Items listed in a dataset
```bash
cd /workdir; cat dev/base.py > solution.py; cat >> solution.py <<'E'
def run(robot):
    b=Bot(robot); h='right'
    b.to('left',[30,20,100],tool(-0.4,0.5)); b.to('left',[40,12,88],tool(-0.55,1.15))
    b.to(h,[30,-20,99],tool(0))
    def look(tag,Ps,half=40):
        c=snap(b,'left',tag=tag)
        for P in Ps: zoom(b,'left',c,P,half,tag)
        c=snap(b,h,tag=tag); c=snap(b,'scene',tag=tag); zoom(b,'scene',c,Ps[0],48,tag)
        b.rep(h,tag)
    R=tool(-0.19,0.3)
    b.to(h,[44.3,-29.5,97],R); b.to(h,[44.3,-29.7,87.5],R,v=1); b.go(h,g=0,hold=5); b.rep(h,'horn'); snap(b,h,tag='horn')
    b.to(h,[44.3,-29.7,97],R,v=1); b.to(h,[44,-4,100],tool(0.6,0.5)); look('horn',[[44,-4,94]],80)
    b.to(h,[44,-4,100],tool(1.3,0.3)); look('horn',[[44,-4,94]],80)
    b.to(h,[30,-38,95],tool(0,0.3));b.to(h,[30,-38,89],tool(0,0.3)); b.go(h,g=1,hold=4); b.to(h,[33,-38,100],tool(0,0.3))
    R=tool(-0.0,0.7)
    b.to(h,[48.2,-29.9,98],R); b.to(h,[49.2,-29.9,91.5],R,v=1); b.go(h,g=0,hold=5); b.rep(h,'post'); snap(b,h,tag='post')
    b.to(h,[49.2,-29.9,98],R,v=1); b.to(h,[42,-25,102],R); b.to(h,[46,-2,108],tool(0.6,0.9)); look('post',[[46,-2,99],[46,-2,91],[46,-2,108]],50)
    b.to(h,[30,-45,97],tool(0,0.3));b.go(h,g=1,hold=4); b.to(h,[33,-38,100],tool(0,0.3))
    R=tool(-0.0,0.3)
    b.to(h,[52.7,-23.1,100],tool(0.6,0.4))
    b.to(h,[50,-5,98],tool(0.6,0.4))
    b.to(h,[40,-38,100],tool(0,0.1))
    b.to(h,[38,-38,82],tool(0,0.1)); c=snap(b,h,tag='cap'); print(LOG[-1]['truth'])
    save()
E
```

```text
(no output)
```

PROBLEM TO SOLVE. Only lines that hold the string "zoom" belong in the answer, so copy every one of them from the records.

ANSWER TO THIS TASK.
        for P in Ps: zoom(b,'left',c,P,half,tag)
        c=snap(b,h,tag=tag); c=snap(b,'scene',tag=tag); zoom(b,'scene',c,Ps[0],48,tag)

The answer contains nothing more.